There is a question every business owner considering a sale should ask: if a professional buyer analyses my company, what will they find when they look at the information systems?

For most Spanish middle-market family businesses, the answer is not flattering: obsolete accounting systems, commercial management in Excel spreadsheets, no CRM, no digital process traceability, manual and late financial reporting.

The buyer values digitalisation for four reasons: information quality (an integrated ERP inspires far more confidence than manually reconstructed numbers), scalability (modern systems scale without proportional staff increases), reduced people dependency (institutionalised knowledge survives individual departures), and integration speed (a modern ERP connects to group systems in weeks rather than months).

Priority 1: ERP and accounting. Investment: 30,000-80,000 euros. Return: 5-10% valuation improvement. Priority 2: CRM. Investment: 10,000-30,000 euros. Return: improved perception of client base quality. Priority 3: Automated reporting. Investment: 5,000-15,000 euros. Return: increased buyer confidence. Priority 4: Operational process digitalisation. Investment: from 20,000 euros. Return: sector-dependent but potentially significant.

Start at least eighteen months before the anticipated sale process — ERP migrations need 6-12 months to stabilise, and impact on valuation only materialises with sufficient operating history.

What is not worth doing: oversized systems, fashionable AI without substance, and digitalisation without adoption (an implemented but unused system is worse than none).

Pre-sale digitalisation is one of the best-return investments a business owner can make. Not because the buyer pays for the systems themselves, but because systems generate confidence in information, reduce risk perception, and demonstrate management capability that buyers value enormously.

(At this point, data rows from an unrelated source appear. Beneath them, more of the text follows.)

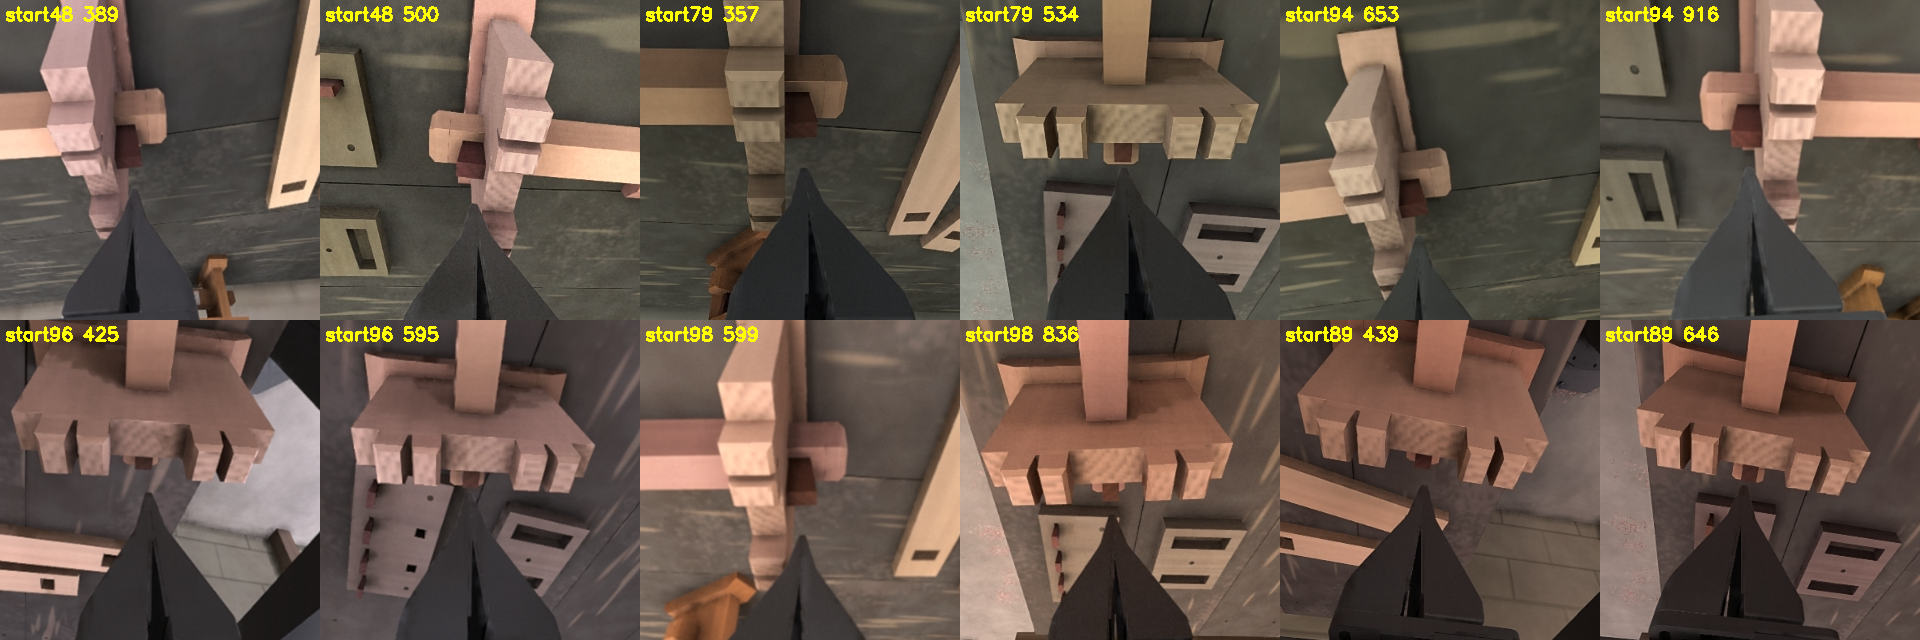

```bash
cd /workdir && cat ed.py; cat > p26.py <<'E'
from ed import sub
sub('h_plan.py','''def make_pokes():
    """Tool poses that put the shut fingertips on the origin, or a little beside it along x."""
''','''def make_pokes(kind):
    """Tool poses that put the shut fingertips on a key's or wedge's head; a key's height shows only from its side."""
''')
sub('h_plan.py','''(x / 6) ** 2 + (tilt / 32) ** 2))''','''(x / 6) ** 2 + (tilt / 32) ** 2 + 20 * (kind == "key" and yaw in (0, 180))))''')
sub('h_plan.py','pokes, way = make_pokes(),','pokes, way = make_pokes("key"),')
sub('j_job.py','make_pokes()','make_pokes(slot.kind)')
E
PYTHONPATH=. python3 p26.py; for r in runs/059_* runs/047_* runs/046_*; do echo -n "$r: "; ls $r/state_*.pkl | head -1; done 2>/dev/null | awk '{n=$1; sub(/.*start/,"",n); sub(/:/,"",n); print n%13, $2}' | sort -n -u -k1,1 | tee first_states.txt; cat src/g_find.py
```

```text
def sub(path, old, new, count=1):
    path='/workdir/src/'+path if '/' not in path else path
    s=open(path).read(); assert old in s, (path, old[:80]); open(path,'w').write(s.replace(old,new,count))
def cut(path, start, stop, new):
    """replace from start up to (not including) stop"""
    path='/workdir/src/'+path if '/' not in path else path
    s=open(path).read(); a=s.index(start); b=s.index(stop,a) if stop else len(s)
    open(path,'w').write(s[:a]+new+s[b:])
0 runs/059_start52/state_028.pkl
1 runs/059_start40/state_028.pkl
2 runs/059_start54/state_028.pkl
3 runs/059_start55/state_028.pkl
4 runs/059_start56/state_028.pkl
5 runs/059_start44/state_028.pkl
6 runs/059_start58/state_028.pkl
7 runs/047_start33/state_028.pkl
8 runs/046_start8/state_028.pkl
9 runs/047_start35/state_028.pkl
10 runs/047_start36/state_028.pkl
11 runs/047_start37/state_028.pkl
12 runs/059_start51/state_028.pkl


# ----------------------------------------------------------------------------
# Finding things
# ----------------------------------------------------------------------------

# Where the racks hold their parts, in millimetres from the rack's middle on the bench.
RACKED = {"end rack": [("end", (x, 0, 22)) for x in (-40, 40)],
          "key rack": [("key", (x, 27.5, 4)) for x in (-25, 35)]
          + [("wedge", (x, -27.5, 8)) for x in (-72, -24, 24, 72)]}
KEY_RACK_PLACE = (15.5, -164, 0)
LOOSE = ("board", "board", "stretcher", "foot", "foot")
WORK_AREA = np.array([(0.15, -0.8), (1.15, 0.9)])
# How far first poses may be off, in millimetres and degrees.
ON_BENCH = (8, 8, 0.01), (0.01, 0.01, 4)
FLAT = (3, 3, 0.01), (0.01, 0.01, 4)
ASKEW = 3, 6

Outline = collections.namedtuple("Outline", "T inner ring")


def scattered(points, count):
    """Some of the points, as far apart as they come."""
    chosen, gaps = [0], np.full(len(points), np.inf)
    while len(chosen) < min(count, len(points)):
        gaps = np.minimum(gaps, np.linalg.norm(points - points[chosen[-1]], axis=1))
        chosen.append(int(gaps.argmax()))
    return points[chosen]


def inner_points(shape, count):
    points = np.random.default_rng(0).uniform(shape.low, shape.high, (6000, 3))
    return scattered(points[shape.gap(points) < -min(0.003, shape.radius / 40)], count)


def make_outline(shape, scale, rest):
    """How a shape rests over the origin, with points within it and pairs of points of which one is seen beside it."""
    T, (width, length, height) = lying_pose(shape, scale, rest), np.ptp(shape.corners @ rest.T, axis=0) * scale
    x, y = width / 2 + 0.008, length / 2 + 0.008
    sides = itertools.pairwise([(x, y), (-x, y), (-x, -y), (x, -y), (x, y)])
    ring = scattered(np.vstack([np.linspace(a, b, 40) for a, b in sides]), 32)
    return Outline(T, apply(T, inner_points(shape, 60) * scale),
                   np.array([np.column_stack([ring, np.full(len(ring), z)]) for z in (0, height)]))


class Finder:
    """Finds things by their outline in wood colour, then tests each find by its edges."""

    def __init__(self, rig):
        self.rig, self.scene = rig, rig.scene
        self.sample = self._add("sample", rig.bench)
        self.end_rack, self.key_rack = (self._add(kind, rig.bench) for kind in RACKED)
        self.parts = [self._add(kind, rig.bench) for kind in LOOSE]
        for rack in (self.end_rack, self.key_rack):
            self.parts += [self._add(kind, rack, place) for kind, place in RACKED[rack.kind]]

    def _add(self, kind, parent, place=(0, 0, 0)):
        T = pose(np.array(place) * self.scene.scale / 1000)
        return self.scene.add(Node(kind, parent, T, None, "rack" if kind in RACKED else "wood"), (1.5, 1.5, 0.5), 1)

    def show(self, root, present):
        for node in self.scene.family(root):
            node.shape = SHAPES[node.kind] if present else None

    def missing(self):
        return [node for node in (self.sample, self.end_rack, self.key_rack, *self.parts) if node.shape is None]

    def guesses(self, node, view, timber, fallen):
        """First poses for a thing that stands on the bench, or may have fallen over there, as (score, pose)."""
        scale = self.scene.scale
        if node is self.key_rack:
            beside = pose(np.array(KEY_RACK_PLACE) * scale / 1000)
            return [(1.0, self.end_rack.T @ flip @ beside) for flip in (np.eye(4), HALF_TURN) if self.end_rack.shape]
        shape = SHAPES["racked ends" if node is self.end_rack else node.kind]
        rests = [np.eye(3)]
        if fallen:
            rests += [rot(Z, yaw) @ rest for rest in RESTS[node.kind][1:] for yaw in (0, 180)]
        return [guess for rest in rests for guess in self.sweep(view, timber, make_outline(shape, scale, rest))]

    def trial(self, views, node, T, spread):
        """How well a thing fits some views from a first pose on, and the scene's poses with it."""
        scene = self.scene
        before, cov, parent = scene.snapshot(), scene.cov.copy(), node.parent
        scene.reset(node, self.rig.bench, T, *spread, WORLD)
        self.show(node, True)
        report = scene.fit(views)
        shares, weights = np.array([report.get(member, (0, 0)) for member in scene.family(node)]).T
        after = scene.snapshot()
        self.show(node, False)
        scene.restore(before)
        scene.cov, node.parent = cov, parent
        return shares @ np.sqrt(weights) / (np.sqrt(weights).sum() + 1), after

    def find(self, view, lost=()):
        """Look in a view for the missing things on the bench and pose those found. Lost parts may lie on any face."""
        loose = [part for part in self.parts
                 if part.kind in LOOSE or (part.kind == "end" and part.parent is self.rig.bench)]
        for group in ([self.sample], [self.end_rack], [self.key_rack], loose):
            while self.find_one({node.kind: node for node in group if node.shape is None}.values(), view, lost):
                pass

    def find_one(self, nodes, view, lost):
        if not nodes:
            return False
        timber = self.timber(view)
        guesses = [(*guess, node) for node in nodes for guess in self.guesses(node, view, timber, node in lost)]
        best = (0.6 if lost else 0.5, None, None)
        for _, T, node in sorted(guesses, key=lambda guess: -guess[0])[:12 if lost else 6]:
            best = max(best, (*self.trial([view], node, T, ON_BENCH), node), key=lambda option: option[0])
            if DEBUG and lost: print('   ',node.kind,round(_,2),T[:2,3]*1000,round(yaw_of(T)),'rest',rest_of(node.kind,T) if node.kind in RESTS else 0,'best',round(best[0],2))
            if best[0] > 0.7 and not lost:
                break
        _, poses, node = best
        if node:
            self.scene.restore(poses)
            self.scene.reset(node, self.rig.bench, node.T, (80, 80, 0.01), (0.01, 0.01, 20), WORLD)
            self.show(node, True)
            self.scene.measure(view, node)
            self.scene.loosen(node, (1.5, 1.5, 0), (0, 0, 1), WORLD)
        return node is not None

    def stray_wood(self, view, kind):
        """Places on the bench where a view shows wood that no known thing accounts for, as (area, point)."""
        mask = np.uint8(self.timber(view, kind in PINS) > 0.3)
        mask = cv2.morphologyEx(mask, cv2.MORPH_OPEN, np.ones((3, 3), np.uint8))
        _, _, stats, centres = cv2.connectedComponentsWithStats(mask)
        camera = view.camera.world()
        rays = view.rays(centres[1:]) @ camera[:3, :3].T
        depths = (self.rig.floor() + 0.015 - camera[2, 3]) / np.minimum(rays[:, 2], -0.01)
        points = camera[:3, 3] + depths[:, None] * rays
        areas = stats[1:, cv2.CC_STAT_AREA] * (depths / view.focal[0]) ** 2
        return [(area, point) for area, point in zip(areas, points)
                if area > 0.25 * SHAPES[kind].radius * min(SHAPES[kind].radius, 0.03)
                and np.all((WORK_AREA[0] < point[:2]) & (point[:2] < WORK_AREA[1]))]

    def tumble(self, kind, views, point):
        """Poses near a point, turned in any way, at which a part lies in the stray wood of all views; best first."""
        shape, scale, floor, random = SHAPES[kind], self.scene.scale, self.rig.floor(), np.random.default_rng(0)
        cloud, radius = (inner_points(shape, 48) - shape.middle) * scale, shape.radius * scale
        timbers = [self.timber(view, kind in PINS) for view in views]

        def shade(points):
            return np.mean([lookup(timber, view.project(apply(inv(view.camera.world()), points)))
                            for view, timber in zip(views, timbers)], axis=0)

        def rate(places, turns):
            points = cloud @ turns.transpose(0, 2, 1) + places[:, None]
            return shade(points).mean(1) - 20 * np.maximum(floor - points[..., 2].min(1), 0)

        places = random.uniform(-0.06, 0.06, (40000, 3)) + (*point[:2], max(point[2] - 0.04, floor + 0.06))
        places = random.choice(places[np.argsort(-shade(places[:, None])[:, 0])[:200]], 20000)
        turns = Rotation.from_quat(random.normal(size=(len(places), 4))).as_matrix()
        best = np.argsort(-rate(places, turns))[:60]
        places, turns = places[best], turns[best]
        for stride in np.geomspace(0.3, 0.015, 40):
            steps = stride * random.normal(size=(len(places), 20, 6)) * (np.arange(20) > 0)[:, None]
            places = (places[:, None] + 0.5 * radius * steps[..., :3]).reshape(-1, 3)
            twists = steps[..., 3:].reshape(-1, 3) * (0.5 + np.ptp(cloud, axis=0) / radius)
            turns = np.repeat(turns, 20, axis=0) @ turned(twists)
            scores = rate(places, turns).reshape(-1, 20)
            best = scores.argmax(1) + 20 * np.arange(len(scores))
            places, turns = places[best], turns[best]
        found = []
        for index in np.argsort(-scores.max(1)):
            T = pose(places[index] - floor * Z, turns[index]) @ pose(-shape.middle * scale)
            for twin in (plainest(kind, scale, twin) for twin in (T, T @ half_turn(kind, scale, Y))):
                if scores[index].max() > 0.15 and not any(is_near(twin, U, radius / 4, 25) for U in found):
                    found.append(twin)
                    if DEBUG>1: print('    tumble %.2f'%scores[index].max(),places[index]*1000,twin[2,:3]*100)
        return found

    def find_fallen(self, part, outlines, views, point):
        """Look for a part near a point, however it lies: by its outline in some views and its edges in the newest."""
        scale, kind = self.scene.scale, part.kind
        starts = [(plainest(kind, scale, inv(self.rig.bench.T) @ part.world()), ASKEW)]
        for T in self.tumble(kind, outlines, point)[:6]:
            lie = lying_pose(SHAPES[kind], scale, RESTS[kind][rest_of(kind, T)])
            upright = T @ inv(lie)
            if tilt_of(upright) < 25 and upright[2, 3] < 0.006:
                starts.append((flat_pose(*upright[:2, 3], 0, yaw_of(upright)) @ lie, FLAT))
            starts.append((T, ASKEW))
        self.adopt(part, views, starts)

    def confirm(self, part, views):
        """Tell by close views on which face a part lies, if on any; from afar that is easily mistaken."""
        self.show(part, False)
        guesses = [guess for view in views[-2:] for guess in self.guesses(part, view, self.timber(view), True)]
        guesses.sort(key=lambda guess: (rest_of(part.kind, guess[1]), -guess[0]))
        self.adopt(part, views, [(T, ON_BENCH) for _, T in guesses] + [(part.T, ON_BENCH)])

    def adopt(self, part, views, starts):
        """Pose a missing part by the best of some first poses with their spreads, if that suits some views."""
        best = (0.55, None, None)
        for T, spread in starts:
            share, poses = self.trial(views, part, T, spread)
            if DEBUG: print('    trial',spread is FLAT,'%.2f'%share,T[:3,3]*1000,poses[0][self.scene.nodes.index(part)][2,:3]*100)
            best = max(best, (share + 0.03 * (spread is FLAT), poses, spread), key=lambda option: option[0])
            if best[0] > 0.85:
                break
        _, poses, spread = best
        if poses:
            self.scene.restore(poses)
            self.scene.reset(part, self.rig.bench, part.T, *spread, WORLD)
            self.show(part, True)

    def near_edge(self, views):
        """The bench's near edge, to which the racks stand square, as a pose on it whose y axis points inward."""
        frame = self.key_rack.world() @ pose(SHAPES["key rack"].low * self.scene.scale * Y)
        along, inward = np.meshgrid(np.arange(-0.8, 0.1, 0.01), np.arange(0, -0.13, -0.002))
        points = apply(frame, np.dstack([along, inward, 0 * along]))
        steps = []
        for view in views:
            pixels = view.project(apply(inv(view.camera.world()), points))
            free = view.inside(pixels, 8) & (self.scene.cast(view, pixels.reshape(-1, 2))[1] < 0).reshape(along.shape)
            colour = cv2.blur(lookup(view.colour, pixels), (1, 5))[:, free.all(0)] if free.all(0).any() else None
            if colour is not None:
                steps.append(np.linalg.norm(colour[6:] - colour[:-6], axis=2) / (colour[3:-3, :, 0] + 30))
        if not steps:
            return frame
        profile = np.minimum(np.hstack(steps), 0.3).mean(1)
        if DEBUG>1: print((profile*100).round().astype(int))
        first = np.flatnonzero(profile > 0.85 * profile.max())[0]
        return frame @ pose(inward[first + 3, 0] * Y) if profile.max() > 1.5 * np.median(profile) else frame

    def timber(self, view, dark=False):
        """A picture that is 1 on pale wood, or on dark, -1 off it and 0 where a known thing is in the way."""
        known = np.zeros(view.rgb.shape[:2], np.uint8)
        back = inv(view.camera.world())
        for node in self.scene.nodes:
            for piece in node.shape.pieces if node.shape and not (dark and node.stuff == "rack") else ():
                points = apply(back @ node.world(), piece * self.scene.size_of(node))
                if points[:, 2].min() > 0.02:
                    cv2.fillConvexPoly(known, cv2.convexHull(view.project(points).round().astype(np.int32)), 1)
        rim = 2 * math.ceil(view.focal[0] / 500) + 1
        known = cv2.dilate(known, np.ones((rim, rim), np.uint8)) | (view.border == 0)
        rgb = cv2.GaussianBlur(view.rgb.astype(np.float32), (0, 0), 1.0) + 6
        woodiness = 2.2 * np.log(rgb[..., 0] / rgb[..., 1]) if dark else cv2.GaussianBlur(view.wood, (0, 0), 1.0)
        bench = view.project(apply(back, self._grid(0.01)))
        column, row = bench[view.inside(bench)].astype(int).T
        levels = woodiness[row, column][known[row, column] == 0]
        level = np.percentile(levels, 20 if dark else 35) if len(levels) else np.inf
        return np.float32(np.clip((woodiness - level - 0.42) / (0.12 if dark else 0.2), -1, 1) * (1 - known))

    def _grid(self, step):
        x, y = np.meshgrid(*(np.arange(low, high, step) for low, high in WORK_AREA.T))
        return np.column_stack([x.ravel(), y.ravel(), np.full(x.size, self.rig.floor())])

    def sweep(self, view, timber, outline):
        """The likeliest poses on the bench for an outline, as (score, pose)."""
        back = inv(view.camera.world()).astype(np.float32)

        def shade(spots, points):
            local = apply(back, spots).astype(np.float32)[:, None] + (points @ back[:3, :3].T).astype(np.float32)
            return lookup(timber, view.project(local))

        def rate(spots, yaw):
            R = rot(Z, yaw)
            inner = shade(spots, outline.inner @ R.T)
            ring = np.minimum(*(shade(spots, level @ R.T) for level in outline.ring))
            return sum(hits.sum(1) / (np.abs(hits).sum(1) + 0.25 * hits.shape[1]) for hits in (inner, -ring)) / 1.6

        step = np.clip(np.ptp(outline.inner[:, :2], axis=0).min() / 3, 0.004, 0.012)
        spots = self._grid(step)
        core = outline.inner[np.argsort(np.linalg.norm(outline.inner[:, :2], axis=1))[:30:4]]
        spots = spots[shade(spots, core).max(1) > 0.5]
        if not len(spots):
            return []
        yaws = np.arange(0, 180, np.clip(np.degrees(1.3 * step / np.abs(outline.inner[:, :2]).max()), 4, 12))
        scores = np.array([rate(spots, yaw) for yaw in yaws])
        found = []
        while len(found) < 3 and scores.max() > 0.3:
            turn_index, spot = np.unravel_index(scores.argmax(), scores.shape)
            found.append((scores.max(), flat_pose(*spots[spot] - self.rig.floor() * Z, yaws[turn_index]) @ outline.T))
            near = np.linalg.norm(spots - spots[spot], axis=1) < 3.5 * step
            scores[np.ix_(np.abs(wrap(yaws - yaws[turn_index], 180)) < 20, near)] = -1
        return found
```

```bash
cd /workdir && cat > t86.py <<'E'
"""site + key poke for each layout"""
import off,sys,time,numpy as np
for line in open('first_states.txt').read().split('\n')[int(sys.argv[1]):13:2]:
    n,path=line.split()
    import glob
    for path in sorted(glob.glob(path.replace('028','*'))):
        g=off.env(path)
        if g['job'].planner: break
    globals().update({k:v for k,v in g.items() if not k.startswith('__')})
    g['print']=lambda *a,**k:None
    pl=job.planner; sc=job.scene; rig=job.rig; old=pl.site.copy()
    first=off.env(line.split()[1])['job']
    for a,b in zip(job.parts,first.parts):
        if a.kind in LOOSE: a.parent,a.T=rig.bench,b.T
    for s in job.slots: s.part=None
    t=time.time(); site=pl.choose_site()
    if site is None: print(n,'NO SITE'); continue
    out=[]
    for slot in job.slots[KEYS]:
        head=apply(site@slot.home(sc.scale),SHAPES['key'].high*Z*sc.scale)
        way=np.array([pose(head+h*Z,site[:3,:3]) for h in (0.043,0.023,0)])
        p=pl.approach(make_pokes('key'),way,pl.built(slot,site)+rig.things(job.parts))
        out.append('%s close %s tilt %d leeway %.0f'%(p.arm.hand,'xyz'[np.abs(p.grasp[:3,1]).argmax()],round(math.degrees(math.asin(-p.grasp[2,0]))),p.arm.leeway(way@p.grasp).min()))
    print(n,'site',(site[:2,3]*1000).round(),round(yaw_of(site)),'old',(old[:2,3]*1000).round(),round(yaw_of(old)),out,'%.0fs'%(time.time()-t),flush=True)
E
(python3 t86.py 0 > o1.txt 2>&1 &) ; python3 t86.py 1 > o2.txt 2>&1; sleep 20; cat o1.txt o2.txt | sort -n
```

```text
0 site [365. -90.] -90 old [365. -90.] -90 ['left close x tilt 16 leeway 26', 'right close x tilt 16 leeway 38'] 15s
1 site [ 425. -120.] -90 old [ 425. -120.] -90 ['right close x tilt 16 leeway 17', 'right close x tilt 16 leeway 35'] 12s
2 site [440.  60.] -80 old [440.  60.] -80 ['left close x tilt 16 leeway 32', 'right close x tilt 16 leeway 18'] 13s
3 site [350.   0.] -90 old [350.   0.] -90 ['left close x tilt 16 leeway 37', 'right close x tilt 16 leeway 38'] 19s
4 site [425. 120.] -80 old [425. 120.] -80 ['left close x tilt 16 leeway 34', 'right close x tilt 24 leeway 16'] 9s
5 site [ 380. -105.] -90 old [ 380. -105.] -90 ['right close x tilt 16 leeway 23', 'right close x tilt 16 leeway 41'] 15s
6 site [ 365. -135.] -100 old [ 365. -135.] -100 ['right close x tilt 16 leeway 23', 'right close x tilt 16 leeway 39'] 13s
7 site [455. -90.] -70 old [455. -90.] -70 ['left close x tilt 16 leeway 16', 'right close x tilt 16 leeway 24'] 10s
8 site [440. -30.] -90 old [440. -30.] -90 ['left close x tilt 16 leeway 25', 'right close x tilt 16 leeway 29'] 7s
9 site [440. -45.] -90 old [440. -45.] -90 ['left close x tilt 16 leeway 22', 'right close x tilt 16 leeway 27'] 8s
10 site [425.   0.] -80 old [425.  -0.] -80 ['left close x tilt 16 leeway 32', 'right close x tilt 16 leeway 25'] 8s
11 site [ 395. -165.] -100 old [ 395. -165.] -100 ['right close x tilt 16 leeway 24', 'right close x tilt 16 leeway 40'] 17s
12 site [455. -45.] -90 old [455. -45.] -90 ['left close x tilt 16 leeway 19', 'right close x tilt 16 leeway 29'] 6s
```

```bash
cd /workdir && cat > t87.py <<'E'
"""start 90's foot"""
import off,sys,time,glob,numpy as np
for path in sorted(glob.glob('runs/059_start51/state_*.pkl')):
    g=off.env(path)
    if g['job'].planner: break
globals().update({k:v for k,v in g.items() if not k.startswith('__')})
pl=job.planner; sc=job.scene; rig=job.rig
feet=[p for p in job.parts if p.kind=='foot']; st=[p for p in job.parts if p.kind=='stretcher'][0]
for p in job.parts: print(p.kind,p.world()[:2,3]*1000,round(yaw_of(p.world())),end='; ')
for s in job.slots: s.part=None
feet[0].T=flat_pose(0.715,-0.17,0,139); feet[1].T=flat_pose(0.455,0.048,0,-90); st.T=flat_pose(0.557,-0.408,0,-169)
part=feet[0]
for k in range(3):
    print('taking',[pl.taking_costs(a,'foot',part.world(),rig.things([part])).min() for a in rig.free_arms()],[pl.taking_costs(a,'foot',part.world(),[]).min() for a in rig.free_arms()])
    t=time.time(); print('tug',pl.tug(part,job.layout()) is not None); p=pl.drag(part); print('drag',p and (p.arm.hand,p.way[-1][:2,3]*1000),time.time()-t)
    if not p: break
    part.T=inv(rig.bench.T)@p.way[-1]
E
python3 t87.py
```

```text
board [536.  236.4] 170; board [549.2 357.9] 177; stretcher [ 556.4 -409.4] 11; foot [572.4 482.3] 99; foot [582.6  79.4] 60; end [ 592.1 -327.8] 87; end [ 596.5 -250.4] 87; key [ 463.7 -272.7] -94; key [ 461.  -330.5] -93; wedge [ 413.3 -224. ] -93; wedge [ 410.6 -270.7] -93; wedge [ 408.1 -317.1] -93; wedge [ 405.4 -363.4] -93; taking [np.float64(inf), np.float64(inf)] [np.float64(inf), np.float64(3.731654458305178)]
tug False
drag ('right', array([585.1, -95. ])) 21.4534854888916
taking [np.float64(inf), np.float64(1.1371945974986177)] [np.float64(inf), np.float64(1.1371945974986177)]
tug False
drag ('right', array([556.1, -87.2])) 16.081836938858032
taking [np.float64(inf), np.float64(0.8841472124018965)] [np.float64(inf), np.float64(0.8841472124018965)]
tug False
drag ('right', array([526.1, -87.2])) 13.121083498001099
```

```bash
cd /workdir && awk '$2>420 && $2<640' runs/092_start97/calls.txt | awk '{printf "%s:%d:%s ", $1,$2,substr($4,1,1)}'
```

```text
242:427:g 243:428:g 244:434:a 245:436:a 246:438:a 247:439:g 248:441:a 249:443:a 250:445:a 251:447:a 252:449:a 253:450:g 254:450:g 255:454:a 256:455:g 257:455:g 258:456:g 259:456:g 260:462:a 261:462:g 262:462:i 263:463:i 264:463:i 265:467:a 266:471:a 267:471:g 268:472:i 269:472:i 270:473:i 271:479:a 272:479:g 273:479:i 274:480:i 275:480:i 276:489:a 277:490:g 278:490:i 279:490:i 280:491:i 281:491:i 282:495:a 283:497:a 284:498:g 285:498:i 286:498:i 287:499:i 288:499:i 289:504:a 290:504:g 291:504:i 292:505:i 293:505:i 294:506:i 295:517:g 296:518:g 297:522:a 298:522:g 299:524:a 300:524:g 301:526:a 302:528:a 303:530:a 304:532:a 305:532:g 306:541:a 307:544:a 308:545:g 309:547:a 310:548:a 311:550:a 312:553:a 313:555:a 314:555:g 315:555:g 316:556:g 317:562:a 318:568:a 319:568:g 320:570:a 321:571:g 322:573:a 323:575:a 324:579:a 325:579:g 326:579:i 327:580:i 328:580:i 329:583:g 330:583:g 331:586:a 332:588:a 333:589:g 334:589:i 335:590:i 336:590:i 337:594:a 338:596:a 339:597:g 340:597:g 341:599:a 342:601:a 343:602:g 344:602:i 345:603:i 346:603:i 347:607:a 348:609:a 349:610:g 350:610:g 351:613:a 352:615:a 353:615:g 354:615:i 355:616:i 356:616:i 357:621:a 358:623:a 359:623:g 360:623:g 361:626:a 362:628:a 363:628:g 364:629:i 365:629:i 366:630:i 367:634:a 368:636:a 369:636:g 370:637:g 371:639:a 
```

The Technology Transformation Opportunity

The intersection of traditional business and technology represents one of the most compelling investment opportunities in the Spanish middle-market. While the narrative around technology investment is dominated by venture capital and startups, the reality is that the greatest value creation potential lies in applying technology to established businesses with proven economics.

The typical middle-market company in Spain has been operating for two or three decades. It has a loyal client base, experienced employees, and established market positions. What it often lacks is the technological infrastructure to compete effectively in the coming decade. This gap between established business fundamentals and technology capability is precisely where we see the opportunity.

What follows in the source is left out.